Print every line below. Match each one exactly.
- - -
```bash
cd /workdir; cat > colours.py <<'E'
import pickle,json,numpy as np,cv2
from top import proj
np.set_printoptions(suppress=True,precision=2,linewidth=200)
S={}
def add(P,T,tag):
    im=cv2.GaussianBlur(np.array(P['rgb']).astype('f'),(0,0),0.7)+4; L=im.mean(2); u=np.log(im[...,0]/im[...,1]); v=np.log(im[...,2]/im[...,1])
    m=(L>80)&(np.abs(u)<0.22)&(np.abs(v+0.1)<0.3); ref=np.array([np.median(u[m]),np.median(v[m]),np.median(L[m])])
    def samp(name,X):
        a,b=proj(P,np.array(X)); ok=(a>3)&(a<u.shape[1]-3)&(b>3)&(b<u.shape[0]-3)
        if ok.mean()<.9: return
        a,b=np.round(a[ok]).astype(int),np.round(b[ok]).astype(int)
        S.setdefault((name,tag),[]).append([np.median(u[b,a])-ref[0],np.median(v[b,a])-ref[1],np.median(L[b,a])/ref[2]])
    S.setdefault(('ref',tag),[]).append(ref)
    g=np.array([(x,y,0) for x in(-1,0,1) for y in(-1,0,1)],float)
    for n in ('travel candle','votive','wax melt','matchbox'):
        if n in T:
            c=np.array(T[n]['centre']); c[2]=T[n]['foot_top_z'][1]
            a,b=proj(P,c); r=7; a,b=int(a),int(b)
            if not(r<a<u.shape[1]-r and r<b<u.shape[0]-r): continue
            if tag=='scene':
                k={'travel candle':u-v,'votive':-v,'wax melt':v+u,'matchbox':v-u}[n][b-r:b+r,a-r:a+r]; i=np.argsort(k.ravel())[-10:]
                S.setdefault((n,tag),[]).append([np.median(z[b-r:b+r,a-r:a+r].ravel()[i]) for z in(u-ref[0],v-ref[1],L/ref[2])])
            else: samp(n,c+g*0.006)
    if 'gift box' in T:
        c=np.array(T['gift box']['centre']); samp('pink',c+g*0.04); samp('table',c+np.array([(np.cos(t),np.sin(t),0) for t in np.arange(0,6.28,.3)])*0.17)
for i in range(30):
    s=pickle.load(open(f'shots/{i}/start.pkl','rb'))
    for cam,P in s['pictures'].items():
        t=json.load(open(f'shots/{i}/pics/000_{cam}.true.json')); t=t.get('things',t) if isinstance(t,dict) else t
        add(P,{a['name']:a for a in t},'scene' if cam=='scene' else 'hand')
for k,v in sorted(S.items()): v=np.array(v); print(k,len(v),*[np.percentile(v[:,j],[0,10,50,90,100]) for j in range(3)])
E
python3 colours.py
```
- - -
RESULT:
```bash
cd /workdir; cat > colours.py <<'E'
import pickle,json,numpy as np,cv2
from top import proj
np.set_printoptions(suppress=True,precision=2,linewidth=200)
S={}
def add(P,T,tag):
    im=cv2.GaussianBlur(np.array(P['rgb']).astype('f'),(0,0),0.7)+4; L=im.mean(2); u=np.log(im[...,0]/im[...,1]); v=np.log(im[...,2]/im[...,1])
    m=(L>80)&(np.abs(u)<0.22)&(np.abs(v+0.1)<0.3); ref=np.array([np.median(u[m]),np.median(v[m]),np.median(L[m])])
    def samp(name,X):
        a,b=proj(P,np.array(X)); ok=(a>3)&(a<u.shape[1]-3)&(b>3)&(b<u.shape[0]-3)
        if ok.mean()<.9: return
        a,b=np.round(a[ok]).astype(int),np.round(b[ok]).astype(int)
        S.setdefault((name,tag),[]).append([np.median(u[b,a])-ref[0],np.median(v[b,a])-ref[1],np.median(L[b,a])/ref[2]])
    S.setdefault(('ref',tag),[]).append(ref)
    g=np.array([(x,y,0) for x in(-1,0,1) for y in(-1,0,1)],float)
    for n in ('travel candle','votive','wax melt','matchbox'):
        if n in T:
            c=np.array(T[n]['centre']); c[2]=T[n]['foot_top_z'][1]
            a,b=proj(P,c); r=7; a,b=int(a),int(b)
            if not(r<a<u.shape[1]-r and r<b<u.shape[0]-r): continue
            if tag=='scene':
                k={'travel candle':u-v,'votive':-v,'wax melt':v+u,'matchbox':v-u}[n][b-r:b+r,a-r:a+r]; i=np.argsort(k.ravel())[-10:]
                S.setdefault((n,tag),[]).append([np.median(z[b-r:b+r,a-r:a+r].ravel()[i]) for z in(u-ref[0],v-ref[1],L/ref[2])])
            else: samp(n,c+g*0.006)
    if 'gift box' in T:
        c=np.array(T['gift box']['centre']); samp('pink',c+g*0.04); samp('table',c+np.array([(np.cos(t),np.sin(t),0) for t in np.arange(0,6.28,.3)])*0.17)
for i in range(30):
    s=pickle.load(open(f'shots/{i}/start.pkl','rb'))
    for cam,P in s['pictures'].items():
        t=json.load(open(f'shots/{i}/pics/000_{cam}.true.json')); t=t.get('things',t) if isinstance(t,dict) else t
        add(P,{a['name']:a for a in t},'scene' if cam=='scene' else 'hand')
for k,v in sorted(S.items()): v=np.array(v); print(k,len(v),*[np.percentile(v[:,j],[0,10,50,90,100]) for j in range(3)])
E
python3 colours.py
```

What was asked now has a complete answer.